This article may be too technical for most readers to understand.(November 2014) |
Network medicine is the application of network science towards identifying, preventing, and treating diseases. This field focuses on using network topology and network dynamics towards identifying diseases and developing medical drugs. Biological networks, such as protein-protein interactions and metabolic pathways, are utilized by network medicine. Disease networks, which map relationships between diseases and biological factors, also play an important role in the field. Epidemiology is extensively studied using network science as well; social networks and transportation networks are used to model the spreading of disease across populations.
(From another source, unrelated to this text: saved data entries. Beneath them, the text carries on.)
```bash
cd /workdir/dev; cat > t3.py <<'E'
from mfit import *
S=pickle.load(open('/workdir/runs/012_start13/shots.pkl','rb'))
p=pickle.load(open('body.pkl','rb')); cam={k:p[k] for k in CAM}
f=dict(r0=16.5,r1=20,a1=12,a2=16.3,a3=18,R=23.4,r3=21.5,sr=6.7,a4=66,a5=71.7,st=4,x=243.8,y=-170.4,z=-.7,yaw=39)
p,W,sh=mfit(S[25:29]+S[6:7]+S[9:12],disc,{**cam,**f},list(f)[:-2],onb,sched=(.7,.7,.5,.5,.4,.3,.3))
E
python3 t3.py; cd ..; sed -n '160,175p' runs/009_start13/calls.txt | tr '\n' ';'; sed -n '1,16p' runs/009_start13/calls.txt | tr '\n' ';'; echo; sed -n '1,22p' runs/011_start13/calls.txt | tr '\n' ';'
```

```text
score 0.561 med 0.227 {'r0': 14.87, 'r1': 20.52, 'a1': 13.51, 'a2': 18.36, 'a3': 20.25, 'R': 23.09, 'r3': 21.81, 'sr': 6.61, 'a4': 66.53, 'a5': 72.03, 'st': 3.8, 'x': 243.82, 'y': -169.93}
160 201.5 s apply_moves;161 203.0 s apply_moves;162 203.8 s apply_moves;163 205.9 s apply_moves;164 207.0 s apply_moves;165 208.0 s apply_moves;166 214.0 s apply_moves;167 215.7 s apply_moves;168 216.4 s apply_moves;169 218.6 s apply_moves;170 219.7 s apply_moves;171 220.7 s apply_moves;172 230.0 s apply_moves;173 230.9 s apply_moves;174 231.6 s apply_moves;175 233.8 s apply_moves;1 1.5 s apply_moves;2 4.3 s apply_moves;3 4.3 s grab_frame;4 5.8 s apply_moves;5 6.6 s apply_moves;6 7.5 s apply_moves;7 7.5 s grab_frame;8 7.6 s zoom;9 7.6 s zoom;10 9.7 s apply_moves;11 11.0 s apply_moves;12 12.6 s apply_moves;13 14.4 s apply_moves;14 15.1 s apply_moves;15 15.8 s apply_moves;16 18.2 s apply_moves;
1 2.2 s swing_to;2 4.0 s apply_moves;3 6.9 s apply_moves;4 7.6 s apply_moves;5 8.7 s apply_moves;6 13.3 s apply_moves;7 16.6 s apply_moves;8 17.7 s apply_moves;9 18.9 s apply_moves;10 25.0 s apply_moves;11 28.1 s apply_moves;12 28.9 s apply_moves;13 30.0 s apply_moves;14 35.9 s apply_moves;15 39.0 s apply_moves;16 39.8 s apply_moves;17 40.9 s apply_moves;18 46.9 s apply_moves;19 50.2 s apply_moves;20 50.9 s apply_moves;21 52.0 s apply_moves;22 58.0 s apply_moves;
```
Network medicine is a medically focused area of systems biology.
The term "network medicine" was introduced by Albert-László Barabási in an the article "Network Medicine – From Obesity to the 'Diseasome'", published in The New England Journal of Medicine , in 2007. Barabási states that biological systems, similarly to social and technological systems, contain many components that are connected in complicated relationships but are organized by simple principles. Relaying on the tools and principles of network theory, [1] the organizing principles can be analyzed by representing systems as complex networks, which are collections of nodes linked together by a particular biological or molecular relationship. For networks pertaining to medicine, nodes represent biological factors (biomolecules, diseases, phenotypes, etc.) and links (edges) represent their relationships (physical interactions, shared metabolic pathway, shared gene, shared trait, etc.). [2]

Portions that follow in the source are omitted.